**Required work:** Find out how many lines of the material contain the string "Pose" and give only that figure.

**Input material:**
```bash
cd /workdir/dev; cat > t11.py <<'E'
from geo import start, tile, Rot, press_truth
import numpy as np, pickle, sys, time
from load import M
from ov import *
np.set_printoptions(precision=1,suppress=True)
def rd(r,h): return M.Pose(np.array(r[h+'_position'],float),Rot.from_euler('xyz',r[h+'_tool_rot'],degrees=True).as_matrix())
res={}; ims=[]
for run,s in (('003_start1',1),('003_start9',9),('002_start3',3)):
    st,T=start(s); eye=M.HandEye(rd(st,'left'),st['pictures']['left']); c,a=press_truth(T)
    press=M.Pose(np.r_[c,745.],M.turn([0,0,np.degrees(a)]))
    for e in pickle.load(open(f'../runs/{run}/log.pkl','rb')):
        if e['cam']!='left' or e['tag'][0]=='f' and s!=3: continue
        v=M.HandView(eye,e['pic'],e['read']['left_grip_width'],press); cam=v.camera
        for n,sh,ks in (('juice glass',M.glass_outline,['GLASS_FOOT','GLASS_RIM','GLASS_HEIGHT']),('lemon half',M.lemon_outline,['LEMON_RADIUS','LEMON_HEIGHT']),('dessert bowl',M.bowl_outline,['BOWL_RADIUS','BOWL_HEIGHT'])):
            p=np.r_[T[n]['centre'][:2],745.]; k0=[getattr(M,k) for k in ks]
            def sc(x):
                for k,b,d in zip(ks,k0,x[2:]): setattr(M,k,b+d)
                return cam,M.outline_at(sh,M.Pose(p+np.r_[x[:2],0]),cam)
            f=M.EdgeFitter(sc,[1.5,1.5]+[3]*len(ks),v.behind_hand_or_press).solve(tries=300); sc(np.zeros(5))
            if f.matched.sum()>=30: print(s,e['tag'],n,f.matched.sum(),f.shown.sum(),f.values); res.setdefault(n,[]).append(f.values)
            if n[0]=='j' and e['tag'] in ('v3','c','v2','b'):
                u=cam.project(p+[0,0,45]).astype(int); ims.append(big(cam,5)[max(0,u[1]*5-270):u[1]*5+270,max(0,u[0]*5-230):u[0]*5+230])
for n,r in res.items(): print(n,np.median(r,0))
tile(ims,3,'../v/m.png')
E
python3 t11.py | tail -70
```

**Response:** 3